On 5 June, the fleet arrived in the road of Achin, on the northern end of Sumatra. There, Lancaster contacted the King, Ala-uddin Shah, who was delighted at the prospect of trade with the English, and granted them an exemption from customs dues. The goods at Achin failed to even fill one of the ships, and with the Susan having already been sent to Priaman to try and procure pepper and spices, Lancaster decided to target Portuguese vessels in the Strait of Malacca to increase his cargo. The mission was successful, with Lancaster capturing a vessel en route from San Thomé (now part of Chennai) and transferring a large load of calicoes and other produce onto the English ships. The fleet then returned to Achin on 24 October 1602 and collected King Ala-uddin Shah's reply to the Queen. The three ships left Achin on 9 November, and two days later the Ascension was despatched to return to England as it was fully laden. The Red Dragon and Hector sailed to Priaman, and Lancaster delivered instructions that when the Susan had finished loading her cargo of peppers and spices, she should set sail after the Ascension. Lancaster pressed his remained two vessels on towards Java, arriving at Bantam on 16 December. As in Achin, they presented a letter from Queen Elizabeth to the reigning monarch, and were granted permission to trade freely and "settle a factorie". They traded all of their remaining English goods for almost 300 bags of peppers and set up an additional factory in the Moluccas before leaving.

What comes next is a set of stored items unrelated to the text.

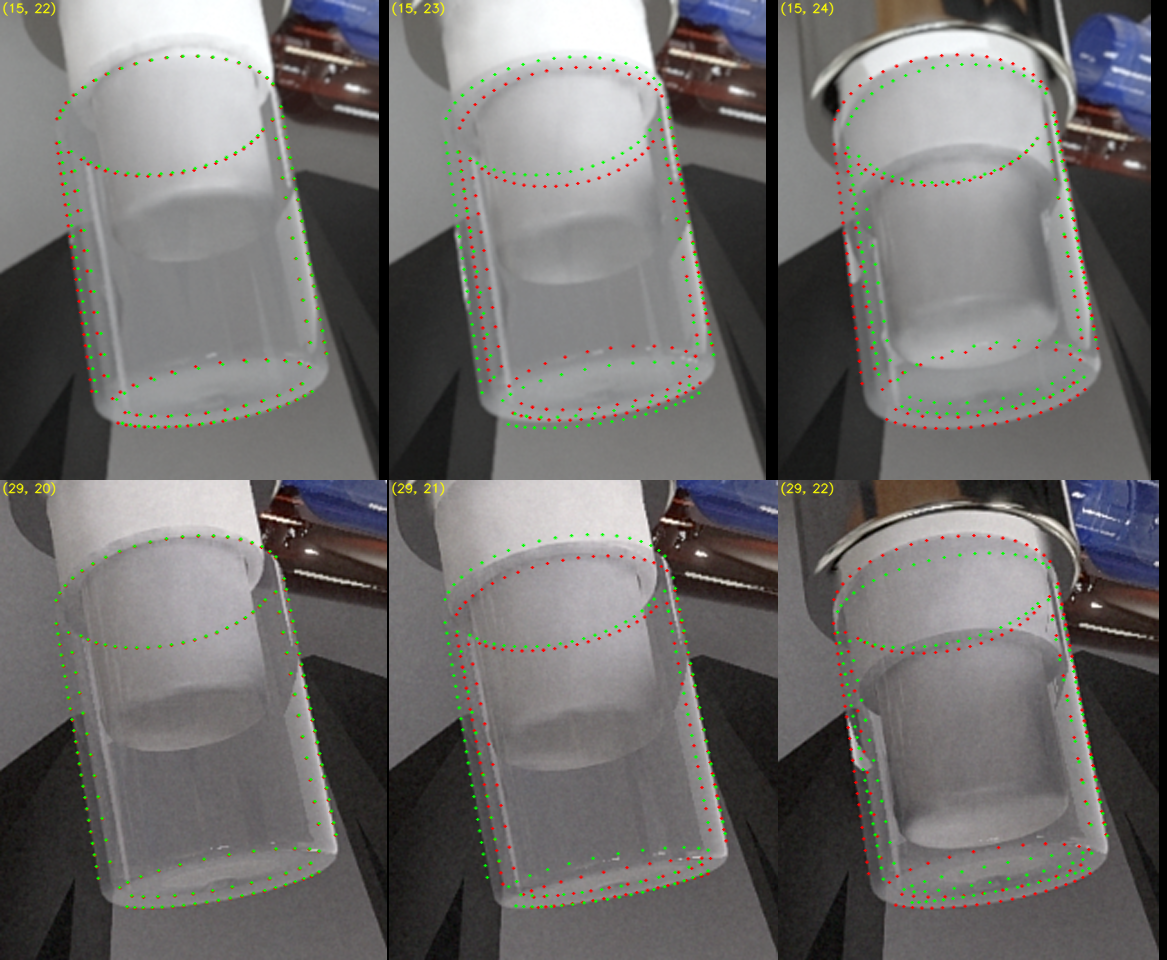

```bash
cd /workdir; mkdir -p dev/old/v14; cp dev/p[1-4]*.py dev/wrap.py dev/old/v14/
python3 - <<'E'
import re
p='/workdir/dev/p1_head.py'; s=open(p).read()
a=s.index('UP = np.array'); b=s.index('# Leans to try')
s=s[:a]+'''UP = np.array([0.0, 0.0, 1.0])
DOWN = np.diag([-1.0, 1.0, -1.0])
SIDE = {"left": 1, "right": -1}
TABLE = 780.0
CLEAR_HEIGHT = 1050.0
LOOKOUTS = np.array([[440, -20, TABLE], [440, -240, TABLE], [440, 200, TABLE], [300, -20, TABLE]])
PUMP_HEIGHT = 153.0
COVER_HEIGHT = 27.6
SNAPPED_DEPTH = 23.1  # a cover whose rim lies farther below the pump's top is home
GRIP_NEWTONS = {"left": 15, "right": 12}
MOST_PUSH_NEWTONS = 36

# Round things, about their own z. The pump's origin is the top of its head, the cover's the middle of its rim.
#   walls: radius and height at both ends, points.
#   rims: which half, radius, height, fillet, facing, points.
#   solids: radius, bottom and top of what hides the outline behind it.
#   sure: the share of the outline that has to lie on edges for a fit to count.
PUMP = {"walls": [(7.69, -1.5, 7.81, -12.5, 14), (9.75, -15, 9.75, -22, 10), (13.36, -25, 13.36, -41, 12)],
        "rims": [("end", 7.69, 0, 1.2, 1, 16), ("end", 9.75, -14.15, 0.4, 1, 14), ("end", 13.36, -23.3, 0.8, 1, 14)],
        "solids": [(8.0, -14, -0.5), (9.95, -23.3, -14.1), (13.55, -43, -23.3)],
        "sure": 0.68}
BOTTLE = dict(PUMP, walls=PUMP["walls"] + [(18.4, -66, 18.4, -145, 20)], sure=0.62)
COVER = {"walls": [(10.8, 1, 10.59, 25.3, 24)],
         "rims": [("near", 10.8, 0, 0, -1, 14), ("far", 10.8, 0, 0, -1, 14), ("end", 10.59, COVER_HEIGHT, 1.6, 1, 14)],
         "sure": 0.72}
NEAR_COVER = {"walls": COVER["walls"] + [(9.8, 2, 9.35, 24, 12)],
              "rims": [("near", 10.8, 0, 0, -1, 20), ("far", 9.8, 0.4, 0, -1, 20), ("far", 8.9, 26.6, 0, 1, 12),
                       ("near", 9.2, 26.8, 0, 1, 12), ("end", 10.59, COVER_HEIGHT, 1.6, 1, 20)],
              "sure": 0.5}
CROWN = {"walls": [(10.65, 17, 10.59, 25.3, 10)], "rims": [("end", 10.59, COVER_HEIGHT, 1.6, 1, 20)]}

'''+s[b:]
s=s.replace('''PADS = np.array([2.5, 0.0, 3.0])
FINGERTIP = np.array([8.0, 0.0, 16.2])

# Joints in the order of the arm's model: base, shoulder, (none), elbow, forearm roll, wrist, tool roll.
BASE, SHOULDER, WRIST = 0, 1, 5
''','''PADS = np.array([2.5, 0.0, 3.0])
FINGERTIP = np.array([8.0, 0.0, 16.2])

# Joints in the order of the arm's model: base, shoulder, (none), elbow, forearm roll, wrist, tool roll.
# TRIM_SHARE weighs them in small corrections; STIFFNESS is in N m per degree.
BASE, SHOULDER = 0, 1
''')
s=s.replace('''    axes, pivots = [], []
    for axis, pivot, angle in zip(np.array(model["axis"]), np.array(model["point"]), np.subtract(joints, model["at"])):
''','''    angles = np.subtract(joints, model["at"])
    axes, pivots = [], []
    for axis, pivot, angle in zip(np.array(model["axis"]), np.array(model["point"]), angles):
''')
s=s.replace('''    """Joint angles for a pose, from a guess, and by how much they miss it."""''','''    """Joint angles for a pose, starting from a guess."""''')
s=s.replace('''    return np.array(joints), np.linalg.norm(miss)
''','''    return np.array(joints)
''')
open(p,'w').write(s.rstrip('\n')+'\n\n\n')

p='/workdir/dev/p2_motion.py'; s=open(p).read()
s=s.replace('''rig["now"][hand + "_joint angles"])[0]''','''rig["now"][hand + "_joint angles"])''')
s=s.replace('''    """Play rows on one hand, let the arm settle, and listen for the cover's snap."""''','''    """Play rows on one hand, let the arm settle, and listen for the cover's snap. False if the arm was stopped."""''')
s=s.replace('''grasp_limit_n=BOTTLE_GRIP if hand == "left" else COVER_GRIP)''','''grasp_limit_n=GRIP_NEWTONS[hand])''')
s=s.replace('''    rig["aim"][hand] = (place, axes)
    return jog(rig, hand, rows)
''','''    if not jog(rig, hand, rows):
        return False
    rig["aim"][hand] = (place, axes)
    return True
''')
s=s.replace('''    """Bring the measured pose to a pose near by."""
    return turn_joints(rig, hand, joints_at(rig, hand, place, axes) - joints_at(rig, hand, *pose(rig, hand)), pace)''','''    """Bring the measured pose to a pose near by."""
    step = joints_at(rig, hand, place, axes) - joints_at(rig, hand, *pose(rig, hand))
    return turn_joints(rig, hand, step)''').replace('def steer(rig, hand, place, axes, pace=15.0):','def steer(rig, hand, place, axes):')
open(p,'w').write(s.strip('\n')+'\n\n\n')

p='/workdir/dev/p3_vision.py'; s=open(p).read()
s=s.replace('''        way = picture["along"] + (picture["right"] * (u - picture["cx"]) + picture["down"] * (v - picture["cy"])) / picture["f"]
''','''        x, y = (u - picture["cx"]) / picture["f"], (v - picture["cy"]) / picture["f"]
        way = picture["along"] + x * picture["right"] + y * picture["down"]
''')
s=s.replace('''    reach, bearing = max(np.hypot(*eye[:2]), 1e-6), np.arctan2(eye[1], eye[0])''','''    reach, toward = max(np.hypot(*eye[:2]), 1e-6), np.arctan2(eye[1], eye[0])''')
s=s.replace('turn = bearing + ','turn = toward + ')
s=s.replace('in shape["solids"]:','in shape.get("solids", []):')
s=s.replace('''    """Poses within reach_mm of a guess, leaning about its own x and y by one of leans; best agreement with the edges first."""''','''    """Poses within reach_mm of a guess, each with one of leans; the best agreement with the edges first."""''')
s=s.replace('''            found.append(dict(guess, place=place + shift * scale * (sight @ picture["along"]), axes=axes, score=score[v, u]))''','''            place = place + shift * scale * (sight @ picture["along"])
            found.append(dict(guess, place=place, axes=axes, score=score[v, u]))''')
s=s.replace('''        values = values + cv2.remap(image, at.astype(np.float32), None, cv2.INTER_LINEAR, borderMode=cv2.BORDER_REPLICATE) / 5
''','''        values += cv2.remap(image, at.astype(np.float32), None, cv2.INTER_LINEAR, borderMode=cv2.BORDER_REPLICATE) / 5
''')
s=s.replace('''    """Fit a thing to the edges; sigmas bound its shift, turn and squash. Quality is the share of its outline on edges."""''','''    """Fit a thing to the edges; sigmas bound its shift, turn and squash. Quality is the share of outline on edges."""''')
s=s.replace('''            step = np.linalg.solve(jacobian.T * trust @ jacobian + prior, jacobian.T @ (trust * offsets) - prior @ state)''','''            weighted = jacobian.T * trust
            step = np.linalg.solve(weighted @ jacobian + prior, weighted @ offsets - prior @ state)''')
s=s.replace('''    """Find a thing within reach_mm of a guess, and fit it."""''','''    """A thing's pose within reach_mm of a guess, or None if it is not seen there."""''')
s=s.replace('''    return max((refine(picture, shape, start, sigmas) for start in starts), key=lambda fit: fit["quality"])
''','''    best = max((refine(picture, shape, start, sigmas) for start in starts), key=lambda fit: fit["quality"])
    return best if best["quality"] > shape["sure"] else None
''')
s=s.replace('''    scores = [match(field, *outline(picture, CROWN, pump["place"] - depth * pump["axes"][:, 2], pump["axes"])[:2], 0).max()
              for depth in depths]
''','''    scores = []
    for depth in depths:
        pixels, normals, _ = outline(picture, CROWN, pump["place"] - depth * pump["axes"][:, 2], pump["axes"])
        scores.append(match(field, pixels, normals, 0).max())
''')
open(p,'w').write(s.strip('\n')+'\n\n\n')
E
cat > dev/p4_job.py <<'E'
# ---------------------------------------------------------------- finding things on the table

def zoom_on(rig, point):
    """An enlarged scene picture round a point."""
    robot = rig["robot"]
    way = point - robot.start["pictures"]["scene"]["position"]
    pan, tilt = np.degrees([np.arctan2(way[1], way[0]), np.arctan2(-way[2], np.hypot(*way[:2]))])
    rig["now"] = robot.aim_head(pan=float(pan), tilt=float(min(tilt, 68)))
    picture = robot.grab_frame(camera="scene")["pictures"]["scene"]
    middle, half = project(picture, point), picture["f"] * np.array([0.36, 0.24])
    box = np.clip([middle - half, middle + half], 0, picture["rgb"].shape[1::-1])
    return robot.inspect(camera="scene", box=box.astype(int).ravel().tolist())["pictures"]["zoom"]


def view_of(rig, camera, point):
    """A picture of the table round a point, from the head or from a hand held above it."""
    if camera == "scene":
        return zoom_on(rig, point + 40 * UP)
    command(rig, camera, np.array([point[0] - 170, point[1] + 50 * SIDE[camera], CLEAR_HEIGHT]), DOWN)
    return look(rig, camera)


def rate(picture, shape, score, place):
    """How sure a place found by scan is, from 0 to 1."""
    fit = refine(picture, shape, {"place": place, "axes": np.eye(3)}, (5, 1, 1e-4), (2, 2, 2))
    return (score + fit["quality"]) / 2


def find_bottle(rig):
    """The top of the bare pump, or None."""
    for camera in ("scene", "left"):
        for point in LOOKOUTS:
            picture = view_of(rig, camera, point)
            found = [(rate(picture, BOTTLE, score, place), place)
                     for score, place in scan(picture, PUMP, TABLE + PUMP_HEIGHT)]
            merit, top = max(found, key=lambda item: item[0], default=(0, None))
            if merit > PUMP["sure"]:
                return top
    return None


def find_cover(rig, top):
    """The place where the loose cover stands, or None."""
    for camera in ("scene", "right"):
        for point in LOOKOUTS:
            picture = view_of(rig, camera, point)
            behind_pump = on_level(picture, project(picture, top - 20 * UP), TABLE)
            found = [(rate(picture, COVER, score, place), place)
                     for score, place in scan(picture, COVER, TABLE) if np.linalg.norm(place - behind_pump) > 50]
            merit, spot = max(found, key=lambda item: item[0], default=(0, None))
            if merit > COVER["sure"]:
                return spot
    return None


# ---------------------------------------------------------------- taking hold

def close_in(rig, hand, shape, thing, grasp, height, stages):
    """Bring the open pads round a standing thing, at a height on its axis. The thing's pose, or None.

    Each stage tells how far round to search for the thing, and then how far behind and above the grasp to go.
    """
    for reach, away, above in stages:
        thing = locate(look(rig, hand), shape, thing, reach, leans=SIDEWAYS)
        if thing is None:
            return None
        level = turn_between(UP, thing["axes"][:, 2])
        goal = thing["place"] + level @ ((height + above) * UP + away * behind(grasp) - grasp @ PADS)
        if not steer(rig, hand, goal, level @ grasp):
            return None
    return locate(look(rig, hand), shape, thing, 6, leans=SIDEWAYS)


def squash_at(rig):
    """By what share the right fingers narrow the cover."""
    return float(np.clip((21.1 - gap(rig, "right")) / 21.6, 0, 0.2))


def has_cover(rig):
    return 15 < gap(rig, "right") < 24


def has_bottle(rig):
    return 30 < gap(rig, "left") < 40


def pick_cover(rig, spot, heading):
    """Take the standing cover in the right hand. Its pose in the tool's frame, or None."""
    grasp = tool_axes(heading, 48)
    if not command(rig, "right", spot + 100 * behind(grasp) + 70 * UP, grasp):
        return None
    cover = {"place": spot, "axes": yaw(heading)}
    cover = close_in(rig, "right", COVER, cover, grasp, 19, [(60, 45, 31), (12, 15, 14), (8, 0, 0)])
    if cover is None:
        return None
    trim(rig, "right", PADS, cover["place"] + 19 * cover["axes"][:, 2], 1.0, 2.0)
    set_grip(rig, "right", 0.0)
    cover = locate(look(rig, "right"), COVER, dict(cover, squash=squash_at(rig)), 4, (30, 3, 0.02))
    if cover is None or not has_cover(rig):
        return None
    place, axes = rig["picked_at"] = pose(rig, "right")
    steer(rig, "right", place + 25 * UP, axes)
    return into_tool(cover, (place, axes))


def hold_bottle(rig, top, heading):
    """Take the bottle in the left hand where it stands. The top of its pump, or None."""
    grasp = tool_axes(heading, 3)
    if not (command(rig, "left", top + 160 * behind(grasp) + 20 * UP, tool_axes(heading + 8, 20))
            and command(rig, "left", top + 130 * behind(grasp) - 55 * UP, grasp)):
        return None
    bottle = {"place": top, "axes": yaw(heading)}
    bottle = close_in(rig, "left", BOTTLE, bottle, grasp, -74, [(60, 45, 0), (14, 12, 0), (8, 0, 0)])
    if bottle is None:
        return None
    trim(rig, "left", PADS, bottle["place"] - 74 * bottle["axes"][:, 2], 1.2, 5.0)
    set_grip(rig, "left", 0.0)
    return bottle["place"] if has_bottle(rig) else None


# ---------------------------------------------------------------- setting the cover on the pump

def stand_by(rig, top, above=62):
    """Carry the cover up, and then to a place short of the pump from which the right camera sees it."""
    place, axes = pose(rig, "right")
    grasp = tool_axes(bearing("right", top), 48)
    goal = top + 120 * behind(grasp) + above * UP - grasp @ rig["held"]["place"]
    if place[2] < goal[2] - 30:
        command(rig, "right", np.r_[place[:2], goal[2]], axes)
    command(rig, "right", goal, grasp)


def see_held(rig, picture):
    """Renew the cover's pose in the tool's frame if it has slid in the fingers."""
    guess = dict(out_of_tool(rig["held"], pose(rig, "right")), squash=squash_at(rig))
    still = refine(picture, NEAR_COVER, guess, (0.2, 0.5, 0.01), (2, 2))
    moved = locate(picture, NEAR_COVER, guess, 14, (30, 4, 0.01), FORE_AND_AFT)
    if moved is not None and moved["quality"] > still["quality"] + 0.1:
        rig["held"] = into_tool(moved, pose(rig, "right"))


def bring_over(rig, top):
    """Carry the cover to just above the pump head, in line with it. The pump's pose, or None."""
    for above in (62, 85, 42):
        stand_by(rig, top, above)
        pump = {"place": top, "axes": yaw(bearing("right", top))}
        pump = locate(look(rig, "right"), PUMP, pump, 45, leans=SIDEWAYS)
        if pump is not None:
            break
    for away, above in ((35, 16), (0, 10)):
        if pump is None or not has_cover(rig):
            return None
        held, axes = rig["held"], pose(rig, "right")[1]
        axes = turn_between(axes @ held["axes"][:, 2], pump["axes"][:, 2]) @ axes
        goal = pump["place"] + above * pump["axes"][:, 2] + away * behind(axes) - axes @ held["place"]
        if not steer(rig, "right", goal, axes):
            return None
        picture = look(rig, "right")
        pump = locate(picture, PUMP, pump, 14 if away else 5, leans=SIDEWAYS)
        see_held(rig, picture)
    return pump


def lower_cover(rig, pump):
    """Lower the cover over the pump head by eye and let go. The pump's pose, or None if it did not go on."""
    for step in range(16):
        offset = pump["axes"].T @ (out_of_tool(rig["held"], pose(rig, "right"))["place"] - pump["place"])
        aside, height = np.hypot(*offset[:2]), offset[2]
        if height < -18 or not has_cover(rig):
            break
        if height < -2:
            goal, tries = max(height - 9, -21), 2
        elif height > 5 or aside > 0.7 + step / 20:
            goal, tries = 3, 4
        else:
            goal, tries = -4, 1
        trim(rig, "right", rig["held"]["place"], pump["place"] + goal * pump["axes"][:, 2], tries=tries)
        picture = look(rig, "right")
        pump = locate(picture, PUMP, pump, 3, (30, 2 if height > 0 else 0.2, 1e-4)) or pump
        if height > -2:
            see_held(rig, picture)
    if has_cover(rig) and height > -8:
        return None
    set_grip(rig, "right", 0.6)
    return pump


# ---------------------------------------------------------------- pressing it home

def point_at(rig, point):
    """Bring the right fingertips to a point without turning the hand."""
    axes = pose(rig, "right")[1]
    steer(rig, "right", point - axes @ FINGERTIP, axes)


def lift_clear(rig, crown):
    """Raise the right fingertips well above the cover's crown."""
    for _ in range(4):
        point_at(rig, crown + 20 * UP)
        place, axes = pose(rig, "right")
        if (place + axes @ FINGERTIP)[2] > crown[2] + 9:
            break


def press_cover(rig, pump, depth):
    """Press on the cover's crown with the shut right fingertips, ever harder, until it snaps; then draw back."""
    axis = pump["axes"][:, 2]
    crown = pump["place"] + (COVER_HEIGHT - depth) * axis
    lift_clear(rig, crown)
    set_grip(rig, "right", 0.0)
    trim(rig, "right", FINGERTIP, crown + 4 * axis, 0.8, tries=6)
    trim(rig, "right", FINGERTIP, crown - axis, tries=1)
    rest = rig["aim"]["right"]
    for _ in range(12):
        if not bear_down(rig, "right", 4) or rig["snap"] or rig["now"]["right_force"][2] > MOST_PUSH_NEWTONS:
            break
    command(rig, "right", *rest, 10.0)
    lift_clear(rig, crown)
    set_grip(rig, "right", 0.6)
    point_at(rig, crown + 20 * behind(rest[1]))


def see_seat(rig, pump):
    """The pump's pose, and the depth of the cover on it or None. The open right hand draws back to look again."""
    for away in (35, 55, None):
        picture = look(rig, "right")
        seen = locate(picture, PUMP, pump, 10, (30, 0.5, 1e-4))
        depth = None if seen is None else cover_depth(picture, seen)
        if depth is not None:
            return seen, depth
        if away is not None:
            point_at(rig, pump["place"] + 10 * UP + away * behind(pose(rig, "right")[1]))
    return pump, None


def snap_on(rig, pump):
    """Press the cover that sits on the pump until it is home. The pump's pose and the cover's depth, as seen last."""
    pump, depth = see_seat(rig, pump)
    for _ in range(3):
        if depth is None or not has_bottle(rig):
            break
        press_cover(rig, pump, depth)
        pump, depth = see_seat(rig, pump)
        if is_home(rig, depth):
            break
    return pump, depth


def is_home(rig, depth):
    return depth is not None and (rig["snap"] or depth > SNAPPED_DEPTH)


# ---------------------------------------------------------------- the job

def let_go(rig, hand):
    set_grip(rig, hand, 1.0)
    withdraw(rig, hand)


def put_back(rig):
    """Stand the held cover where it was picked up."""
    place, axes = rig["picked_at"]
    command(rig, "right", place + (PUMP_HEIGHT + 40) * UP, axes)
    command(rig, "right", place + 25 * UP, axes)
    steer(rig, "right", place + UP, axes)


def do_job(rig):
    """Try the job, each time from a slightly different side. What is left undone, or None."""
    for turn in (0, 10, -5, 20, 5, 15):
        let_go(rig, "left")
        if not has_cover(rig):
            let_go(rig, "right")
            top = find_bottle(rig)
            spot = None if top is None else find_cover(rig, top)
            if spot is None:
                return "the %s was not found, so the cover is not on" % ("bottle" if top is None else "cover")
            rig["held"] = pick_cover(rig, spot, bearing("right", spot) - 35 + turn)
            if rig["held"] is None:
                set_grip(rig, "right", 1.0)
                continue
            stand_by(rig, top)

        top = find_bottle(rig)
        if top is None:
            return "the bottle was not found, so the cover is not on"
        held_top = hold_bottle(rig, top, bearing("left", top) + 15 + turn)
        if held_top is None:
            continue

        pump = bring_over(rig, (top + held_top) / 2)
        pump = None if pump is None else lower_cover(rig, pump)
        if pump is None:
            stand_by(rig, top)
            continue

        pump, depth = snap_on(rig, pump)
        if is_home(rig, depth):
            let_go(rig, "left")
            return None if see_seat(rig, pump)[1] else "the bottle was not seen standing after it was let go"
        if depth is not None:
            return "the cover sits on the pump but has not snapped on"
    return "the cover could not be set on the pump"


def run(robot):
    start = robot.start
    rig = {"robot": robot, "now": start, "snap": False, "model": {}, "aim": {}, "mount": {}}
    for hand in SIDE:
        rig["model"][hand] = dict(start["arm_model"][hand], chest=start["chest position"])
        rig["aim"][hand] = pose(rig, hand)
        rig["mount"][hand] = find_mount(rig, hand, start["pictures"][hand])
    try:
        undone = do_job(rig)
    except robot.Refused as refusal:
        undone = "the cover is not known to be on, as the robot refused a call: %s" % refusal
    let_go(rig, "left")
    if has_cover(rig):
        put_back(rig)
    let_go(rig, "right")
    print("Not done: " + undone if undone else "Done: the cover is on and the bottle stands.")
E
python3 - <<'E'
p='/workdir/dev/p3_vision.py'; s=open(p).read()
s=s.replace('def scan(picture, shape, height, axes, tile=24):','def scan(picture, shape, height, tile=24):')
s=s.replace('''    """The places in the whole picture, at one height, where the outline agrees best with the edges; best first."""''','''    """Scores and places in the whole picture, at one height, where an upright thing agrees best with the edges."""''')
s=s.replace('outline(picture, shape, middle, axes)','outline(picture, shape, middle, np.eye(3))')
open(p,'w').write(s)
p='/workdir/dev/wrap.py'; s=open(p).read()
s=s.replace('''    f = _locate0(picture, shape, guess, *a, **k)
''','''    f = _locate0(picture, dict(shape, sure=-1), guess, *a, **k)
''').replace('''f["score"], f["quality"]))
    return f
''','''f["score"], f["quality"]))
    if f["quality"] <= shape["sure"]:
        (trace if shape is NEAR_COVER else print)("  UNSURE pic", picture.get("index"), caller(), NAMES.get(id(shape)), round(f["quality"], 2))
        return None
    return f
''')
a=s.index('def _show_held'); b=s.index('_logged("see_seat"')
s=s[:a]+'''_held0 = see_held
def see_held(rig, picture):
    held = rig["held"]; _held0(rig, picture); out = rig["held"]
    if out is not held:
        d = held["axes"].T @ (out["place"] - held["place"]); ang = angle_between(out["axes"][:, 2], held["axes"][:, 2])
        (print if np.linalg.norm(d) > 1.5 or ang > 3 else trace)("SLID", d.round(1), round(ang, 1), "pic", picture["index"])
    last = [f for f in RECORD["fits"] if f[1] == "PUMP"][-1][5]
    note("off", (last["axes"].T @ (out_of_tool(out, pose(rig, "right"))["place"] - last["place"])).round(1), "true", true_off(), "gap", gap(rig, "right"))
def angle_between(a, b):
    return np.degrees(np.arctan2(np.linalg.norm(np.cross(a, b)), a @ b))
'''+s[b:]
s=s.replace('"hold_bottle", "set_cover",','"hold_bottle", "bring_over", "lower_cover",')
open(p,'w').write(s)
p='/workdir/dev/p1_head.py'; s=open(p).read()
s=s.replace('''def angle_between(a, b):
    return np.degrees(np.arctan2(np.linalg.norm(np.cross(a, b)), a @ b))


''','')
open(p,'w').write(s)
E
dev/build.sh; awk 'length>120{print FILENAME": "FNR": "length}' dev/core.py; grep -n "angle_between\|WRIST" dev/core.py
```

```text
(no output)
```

With a letter of reply from the King of Bantam, the two ships set sail on their return journey to England on 20 February. The return journey proceeded without incident until they had rounded the Cape of Good Hope, when they were caught in a heavy and sudden storm. During the storm, the Red Dragon's rudder broke off, leaving the ship at the mercy of the ocean. The ship's carpenter tried to build an improvised rudder to try and steady the ship's course, but in the rough seas it provided no relief. In spite of his crew's pleas to transfer to the Hector, Lancaster insisted that the crew remain on the Red Dragon, telling his crew that they would "yet abide Gods leisure." Despite the confidence he had showed his crew, he ordered the Hector to leave them and return to England. When morning broke, the storm cleared as suddenly as it had appeared, and the Hector was not yet over the horizon; their captain having been reluctant to leave the Red Dragon while she was in distress. Another new rudder was made, this time using wood from the mizzenmast, and the best swimmers and divers from the two ships hung it securely in place. After undergoing further repairs at St Helena, the Red Dragon and Hector eventually arrived back in England on 11 September 1603, three months after the Ascension. Lancaster was knighted by the newly crowned King James I most likely upon his presentation of the letters from the Kings of Achin and Bantam, for his duties, but the profits from the voyage were minimal, the sheer quantity of goods making them hard to find buyers for.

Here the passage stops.